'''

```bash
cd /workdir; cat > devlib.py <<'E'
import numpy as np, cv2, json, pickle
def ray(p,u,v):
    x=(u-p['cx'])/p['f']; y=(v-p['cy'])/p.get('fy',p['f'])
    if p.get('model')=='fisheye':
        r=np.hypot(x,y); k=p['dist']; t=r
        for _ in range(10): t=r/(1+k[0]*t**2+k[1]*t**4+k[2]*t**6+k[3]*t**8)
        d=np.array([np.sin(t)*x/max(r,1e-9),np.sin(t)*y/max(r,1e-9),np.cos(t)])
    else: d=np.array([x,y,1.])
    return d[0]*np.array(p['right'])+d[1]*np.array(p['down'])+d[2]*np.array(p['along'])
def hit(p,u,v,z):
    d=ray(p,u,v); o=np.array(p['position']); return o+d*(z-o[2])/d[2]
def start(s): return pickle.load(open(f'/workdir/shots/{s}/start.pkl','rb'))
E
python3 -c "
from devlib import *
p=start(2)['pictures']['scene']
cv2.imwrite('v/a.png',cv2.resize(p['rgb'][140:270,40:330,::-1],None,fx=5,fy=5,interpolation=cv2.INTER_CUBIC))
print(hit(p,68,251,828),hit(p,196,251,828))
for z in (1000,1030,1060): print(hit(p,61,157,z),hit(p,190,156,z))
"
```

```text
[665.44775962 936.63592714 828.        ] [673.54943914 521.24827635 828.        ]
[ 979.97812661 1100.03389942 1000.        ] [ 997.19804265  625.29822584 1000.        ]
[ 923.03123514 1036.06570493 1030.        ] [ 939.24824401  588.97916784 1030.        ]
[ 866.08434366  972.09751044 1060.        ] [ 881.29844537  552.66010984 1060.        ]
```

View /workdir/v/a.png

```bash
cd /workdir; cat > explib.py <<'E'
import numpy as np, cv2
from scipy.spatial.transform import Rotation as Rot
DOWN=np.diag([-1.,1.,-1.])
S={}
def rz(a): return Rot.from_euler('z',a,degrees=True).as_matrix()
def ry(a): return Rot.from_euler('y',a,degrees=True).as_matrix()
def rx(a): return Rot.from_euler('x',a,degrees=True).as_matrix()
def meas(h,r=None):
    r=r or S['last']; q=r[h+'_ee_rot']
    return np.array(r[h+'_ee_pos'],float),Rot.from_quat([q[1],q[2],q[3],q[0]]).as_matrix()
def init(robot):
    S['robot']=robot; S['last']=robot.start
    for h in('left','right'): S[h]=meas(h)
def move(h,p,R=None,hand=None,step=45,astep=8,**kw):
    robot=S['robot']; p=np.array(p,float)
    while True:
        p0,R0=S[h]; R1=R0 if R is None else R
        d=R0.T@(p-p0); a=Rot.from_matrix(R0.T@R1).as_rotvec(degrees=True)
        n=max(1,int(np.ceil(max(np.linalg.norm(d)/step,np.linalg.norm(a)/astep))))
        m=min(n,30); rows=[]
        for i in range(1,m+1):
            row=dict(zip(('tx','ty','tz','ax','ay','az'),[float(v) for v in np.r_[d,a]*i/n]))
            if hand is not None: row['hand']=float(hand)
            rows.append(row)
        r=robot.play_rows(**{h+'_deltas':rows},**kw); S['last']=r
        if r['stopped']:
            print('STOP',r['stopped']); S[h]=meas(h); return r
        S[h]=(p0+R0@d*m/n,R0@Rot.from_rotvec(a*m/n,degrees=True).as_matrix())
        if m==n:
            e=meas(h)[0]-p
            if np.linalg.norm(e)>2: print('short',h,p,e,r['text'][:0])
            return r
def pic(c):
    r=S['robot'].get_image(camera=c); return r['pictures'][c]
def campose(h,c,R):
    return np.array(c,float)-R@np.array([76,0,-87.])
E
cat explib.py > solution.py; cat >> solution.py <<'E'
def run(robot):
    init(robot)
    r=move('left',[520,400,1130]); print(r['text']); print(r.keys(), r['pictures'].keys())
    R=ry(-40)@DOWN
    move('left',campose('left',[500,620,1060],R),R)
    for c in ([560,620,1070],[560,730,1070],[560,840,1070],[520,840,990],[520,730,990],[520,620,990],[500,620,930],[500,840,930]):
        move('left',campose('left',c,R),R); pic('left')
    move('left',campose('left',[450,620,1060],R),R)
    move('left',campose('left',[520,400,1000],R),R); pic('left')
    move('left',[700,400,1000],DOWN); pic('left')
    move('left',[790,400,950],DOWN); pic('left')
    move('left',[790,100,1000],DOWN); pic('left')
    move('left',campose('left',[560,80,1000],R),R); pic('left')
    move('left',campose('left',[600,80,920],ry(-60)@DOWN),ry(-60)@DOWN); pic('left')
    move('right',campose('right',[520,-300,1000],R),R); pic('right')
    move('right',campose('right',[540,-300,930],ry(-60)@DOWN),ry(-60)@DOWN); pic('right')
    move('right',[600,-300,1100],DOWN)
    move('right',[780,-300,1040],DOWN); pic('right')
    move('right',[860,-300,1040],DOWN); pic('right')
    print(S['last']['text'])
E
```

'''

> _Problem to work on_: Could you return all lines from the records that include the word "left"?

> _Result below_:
    for h in('left','right'): S[h]=meas(h)
    r=move('left',[520,400,1130]); print(r['text']); print(r.keys(), r['pictures'].keys())
    move('left',campose('left',[500,620,1060],R),R)
        move('left',campose('left',c,R),R); pic('left')
    move('left',campose('left',[450,620,1060],R),R)
    move('left',campose('left',[520,400,1000],R),R); pic('left')
    move('left',[700,400,1000],DOWN); pic('left')
    move('left',[790,400,950],DOWN); pic('left')
    move('left',[790,100,1000],DOWN); pic('left')
    move('left',campose('left',[560,80,1000],R),R); pic('left')
    move('left',campose('left',[600,80,920],ry(-60)@DOWN),ry(-60)@DOWN); pic('left')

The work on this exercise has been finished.